Prediction of functional sites based on the fuzzy oil drop model

A description of many biological processes requires knowledge of the 3-D structure of proteins and, in particular, the defined active site responsible for biological function. Many proteins, the genes of which have been identified as the result of human genome sequencing, and which were synthesized experimentally, await identification of their biological activity. Currently used methods do not always yield satisfactory results, and new algorithms need to be developed to recognize the localization of active sites in proteins. This paper describes a computational model that can be used to identify potential areas that are able to interact with other molecules (ligands, substrates, inhibitors, etc.). The model for active site recognition is based on the analysis of hydrophobicity distribution in protein molecules. It is shown, based on the analyses of proteins with known biological activity and of proteins of unknown function, that the region of significantly irregular hydrophobicity distribution in proteins appears to be function related.

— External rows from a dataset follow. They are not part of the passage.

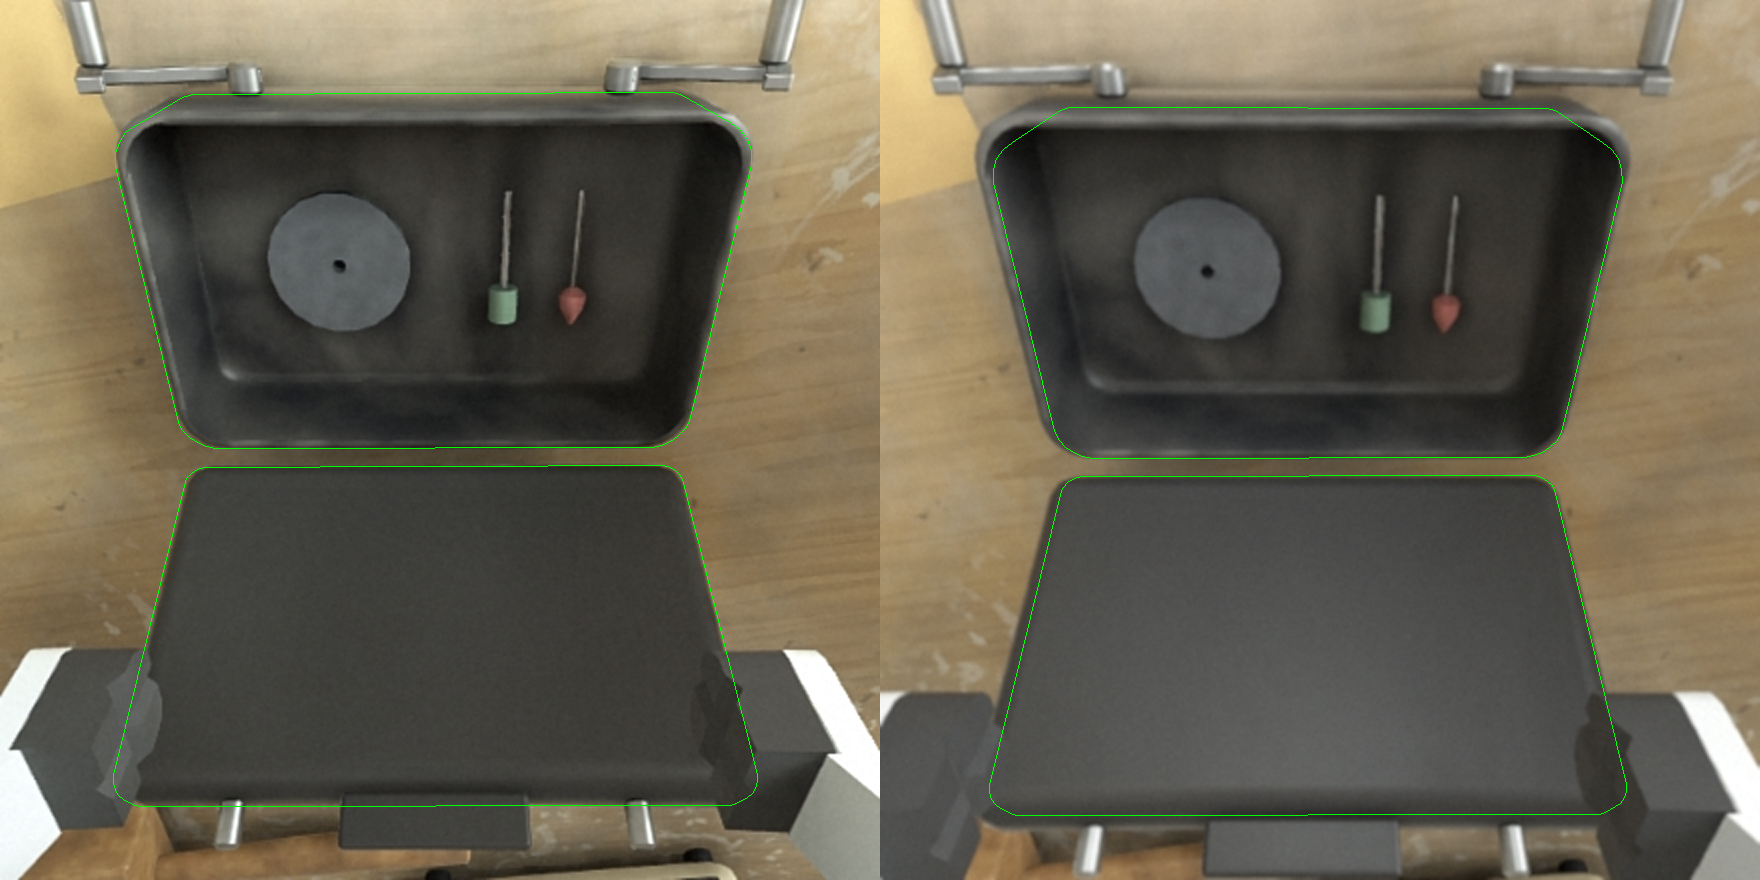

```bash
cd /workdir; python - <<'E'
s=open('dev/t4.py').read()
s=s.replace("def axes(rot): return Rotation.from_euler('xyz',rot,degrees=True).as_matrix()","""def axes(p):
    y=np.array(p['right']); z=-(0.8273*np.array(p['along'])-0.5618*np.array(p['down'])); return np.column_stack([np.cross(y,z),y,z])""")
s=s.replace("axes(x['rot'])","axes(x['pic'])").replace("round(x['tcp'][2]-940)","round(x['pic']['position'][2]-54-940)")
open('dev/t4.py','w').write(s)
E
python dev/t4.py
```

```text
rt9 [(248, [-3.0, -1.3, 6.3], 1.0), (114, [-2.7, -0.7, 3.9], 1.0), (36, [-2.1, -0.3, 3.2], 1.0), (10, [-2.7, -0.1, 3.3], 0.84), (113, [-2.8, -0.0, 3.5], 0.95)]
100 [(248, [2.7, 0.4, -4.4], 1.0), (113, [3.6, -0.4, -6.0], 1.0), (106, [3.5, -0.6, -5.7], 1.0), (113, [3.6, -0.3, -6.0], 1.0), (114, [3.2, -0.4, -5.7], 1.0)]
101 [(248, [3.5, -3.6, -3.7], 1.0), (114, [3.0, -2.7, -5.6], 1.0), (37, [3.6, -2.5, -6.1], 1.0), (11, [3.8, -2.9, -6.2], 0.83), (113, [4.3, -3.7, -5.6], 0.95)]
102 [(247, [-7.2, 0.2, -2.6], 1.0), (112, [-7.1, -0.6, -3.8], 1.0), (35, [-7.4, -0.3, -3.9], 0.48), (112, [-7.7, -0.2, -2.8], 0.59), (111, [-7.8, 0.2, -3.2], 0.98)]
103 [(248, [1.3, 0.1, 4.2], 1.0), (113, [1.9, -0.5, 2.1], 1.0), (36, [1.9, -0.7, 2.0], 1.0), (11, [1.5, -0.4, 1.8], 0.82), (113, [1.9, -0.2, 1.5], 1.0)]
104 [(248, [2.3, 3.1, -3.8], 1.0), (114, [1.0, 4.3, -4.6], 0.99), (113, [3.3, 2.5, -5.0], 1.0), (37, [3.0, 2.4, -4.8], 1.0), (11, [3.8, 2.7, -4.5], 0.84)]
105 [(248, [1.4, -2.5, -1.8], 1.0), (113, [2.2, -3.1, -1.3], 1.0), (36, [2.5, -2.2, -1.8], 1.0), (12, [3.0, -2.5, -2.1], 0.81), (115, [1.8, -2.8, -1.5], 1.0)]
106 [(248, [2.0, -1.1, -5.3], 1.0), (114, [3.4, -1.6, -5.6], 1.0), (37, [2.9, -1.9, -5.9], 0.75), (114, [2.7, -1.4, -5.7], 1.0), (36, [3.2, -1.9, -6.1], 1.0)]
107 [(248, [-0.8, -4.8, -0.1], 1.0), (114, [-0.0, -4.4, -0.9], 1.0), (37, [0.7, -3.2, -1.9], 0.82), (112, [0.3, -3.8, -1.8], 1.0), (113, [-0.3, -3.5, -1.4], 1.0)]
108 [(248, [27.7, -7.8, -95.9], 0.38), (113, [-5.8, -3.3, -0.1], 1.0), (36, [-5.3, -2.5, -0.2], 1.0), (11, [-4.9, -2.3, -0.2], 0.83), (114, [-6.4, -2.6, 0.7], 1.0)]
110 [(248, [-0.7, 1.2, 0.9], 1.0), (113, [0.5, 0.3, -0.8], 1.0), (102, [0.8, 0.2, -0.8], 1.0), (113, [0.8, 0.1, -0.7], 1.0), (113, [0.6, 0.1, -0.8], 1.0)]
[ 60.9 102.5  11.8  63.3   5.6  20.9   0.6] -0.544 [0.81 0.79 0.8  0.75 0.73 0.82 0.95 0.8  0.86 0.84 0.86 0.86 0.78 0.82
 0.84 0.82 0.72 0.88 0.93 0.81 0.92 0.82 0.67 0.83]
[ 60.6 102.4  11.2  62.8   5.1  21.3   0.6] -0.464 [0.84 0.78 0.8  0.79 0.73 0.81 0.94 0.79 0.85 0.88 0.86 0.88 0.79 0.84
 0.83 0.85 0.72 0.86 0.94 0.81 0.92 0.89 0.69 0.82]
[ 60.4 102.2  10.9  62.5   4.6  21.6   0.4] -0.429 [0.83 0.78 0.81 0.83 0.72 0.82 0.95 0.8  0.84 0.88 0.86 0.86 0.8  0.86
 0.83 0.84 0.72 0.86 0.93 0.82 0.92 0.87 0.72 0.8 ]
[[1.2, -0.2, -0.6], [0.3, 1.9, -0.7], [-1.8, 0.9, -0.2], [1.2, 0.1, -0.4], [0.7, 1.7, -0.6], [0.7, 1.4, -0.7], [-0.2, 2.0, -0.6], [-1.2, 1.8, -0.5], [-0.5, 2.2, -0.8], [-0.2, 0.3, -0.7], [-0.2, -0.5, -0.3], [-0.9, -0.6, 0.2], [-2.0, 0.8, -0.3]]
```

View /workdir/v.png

Author Summary We present here a method of defining functional site recognition in proteins. The active site (enzymatic cavity or ligand-binding site) is localized on the basis of hydrophobicity deficiency, which is understood as the difference between empirical (dependent on amino acid positions) and idealized (3-D Gauss function, or Fuzzy Oil Drop model) distribution of hydrophobicity. It is assumed that the localization of amino acids representing a high difference of hydrophobic density reveals the functional site. The analysis of the structure of 33 proteins of known biological activity and of 33 proteins of unknown function (with comparable polypeptide chain lengths) seems to verify the applicability of the method to binding cavity localization. The comparative analysis with other methods oriented on biological function is also presented. The validation of predictability accuracy is shown with respect to the enzyme classes.